Antarctica’s three tiny histories – expeditionary, scientific/intellectual, and that of the science support communities – link and overlap somewhat with those of the Arctic but scarcely with any other. The continent suffers the fate of a dreamland as viewed either by nations that are too poor to care or by cultures that already luxuriate in central heating, year-round fruit, and satellite television; Antarctica is a curious subject, a distant object.
* * *
Welcome to a continent built of frozen vapor, an ephemeral geology of water. So many millennia of vacant history: a landfill of silence choked with time.
PYNE’S PENGUIN
“In a sense, scientific exploration has not simply revealed Antarctica but created it. Eliminate those expeditions sent for scientific purposes and Antarctica would be no better known than Pluto. Strip away scientific concepts and the scientific lexicon and one is left literally speechless before the continent.”
- Stephen Pyne, The Ice
Pyne, the best modern writer about the Antarctic, is nonetheless wrong about what language defines the continent. He is right about science lifting the shroud from the ice, but overplays the importance of its lexicon of hard facts. We should first remember that few expeditions were sent, by their government offices, exclusively for scientific purposes.
Moreover, Pyne’s reductive notion neglects the explorers’ language that described the psychological and physical challenges of the ice, and our contemporary translation of that language. By doing so, he misses especially the experience of those of us who are supporting rather than doing science.
Less than a quarter of the people who work here, from any nation, are doing science, though few people outside Antarctica realize it. The media regularly refers to all of us as researchers. But it takes a village to raise a scientist… We prepare their food, inventory their beakers, mend their tents, and clean their toilets. In the American program, as at other bases, there’s a ratio of about 5:1 in support staff to science personnel, and few of us read in depth about scientific projects, or think of Pluto.

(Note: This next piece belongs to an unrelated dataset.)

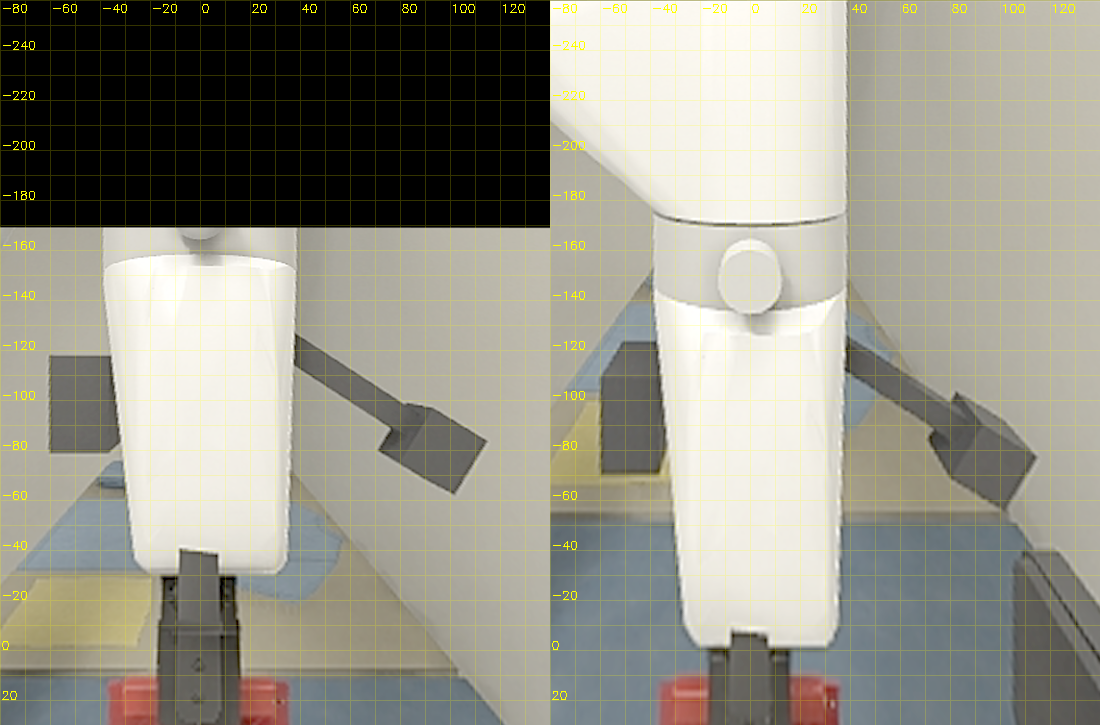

The greatest single population to experience Antarctica is American support workers. Tens of thousands of us, as Navy personnel or government contractor employees, have come south over the last half century to maintain a cold venue for geopolitics and science. No nation has sent half as many eyes and ears to the ice. When we return home, we speak rapturously not of biogeography or glaciology but of icebergs, penguins and silence.
It’s not Pyne’s fault that he missed out on our voice; rare is the visitor with a short preconceived stint in the Antarctic, funded by a National Science Foundation (NSF) Artist’s and Writer’s Grant, who chooses to spend much time in the working community. Nor is there much of a precedent for historians to claim Navy cooks and civilian Waste Management Technicians have played a key role in defining the Antarctic, even though every day we tell stories that add to our 50 years of rich oral history.
For the most part, employees are more cognizant of Antarctic history than they are of the details of contemporary science. Despite the briefings on research projects we receive by brushing elbows with scientists, by reading the USAP newspaper, or by attending Sunday science lectures, more people talk about the long-gone sled dogs than the importance of ice cores, and few can list as many principal investigators as they can Heroic Age explorers.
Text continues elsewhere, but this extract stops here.